Amendment 3 requires that before the scheme is established,

“the Secretary of State shall publish his proposals and make a statement to Parliament about them”.

This falls into the area of the recommendations from the Delegated Powers and Regulatory Reform Committee to make the scheme rules subject to negative resolution. The result of those considerations may serve to enhance in practice the level of parliamentary scrutiny, which would make this amendment unnecessary.

One or two questions were raised. I apologise for the late arrival of the scheme rules—everything seems to be just in time today—but I was keen to get them to Committee Members before we started. Of course, we will have another day of Committee, and further stages. They are a draft at this stage and a work in progress and we will be continuing to refine them during the passage of the Bill and indeed afterwards.

I ought to deal with the question from my noble friend Lord Avebury on the meeting with the insurance industry. Bluntly, this was a negotiation with the insurance industry and you have to meet people to negotiate with them. To get a working scheme going, that was an essential job. I would have liked to have done it with rather fewer meetings, but that is what it took.

Amendment 6 requires that:

“The Secretary of State must report annually to Parliament on the performance and progress of the scheme”.
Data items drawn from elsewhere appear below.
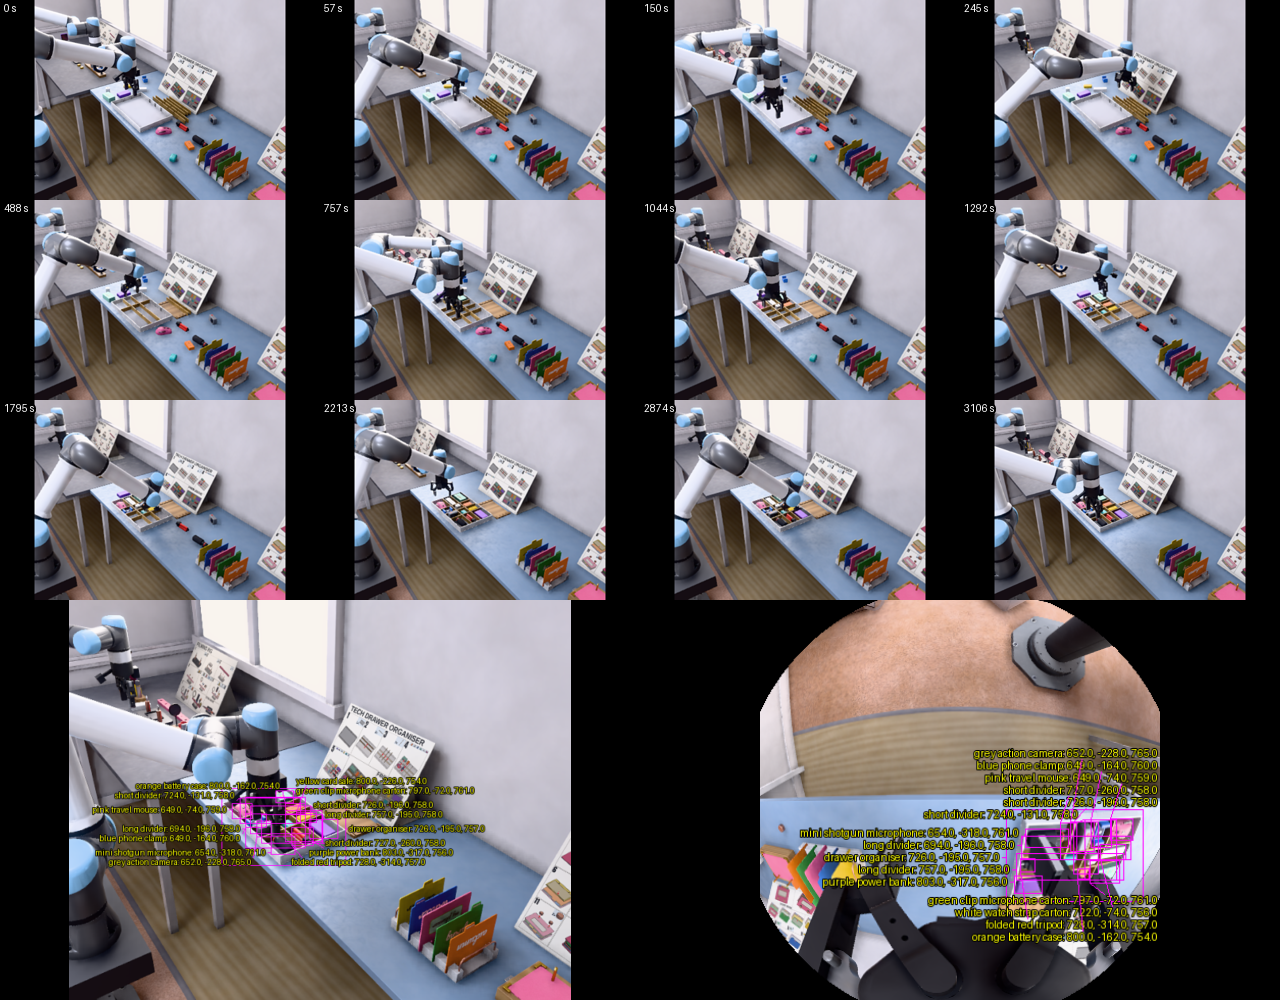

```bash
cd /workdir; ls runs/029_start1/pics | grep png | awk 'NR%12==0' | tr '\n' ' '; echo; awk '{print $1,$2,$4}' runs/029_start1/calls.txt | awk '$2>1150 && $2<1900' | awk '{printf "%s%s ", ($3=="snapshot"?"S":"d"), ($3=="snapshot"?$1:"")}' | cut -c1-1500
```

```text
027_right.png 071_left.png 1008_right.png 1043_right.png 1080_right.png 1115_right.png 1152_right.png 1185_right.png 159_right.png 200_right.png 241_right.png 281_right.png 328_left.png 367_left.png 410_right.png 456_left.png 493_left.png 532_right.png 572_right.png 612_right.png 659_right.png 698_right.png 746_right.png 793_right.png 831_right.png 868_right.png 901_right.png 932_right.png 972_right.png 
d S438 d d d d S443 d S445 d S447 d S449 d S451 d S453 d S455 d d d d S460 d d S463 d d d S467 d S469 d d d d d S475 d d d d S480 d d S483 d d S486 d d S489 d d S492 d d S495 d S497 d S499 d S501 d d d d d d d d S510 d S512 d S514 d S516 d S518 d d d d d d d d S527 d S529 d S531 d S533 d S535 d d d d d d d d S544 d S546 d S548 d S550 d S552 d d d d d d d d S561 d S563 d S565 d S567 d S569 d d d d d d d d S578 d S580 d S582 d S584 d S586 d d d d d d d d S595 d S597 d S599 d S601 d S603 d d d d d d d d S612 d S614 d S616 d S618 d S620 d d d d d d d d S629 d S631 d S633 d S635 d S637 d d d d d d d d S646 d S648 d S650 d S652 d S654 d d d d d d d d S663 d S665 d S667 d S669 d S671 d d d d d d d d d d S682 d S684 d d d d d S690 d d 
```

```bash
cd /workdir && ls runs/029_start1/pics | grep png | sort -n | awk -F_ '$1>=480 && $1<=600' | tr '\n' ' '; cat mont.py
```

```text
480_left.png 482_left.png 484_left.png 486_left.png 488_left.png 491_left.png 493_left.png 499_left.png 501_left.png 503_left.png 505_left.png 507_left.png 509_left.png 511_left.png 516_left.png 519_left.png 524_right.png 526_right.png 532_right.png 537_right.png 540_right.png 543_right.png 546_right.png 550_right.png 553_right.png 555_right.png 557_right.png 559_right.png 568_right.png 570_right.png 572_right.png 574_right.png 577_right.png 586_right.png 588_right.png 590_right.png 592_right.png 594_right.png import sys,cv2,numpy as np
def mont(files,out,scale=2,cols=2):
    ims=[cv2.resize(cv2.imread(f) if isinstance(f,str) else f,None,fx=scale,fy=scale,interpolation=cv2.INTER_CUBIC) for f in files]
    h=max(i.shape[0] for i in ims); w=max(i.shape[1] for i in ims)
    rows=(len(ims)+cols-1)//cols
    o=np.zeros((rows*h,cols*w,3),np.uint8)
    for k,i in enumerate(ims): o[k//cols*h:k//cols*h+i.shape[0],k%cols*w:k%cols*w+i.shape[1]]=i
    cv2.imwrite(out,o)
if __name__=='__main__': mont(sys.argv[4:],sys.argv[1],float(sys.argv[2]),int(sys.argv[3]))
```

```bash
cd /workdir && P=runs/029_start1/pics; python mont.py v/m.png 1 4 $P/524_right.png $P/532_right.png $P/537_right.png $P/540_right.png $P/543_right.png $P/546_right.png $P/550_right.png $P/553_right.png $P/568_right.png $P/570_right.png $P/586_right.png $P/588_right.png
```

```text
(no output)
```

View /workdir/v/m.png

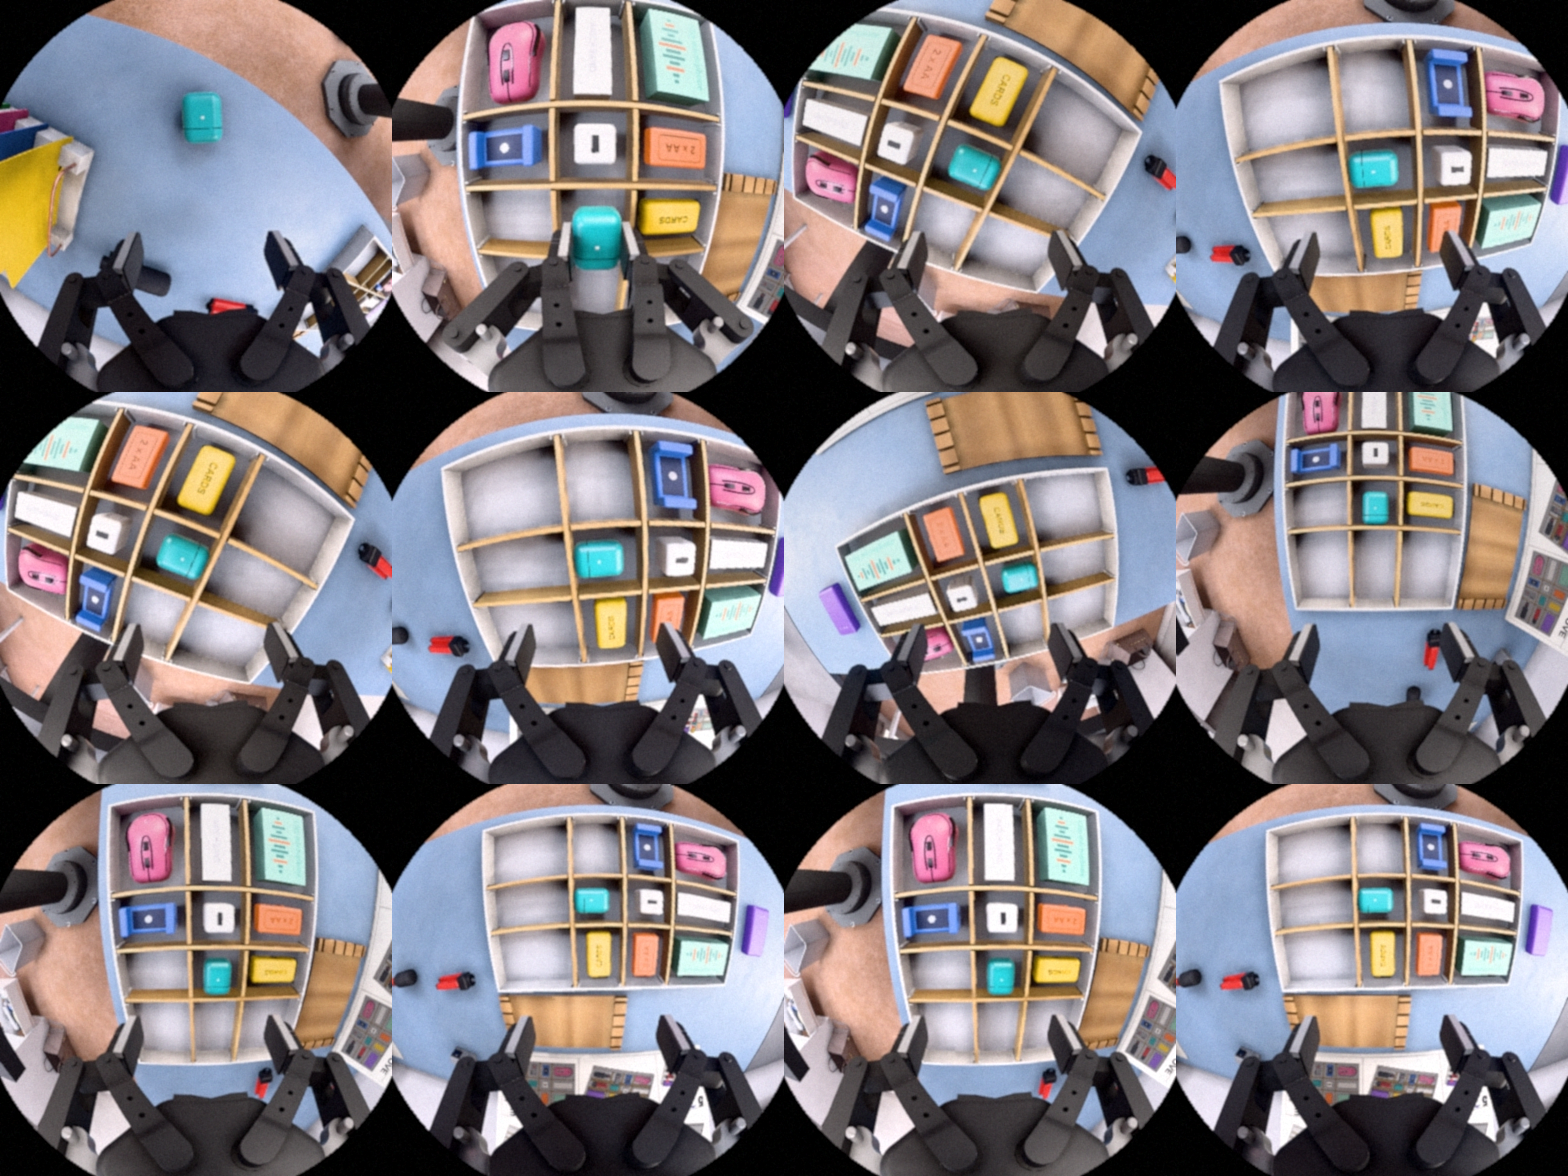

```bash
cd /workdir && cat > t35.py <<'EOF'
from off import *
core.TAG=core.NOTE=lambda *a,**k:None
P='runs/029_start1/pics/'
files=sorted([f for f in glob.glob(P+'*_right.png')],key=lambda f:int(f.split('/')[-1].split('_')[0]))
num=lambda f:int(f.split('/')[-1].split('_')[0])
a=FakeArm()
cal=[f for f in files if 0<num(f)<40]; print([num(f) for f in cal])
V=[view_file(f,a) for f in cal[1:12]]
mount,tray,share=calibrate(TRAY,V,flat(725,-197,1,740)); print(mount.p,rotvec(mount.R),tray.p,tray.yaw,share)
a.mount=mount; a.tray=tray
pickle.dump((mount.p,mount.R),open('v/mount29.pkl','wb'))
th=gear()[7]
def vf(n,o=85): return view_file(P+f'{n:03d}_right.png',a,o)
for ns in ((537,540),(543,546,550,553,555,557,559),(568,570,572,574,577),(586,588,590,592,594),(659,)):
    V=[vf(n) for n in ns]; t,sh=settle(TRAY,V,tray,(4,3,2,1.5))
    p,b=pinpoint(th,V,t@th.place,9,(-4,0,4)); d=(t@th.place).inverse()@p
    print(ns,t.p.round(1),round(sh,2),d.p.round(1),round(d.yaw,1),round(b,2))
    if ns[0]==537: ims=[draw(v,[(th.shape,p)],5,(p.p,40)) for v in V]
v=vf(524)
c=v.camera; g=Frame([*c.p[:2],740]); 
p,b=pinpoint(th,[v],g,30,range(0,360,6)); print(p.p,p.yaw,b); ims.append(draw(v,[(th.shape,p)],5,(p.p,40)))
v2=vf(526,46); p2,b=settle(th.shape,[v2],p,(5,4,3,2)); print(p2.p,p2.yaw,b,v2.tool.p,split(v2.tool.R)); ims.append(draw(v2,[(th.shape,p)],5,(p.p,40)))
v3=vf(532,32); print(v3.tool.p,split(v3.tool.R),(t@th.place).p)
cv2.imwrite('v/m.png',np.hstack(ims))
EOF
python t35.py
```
I argue that it is not necessary to include this in the Bill. Scrutiny and reviews are already planned for the scheme without the need to include those in legislation. Indeed, we cannot know at this stage whether it is necessary or appropriate to report annually. We are aiming to determine the details of the reviews at a later stage. I am happy to commit to making a Statement to the House on the scheme’s performance. We will keep this under review as, over time, we expect the volume of scheme cases to reduce and for further information on the schemes to be readily available. The kind of information that the noble Lord, Lord Howarth, was talking about may become transparent effectively on a daily basis. I urge the noble Lord, Lord Avebury, to withdraw his amendment.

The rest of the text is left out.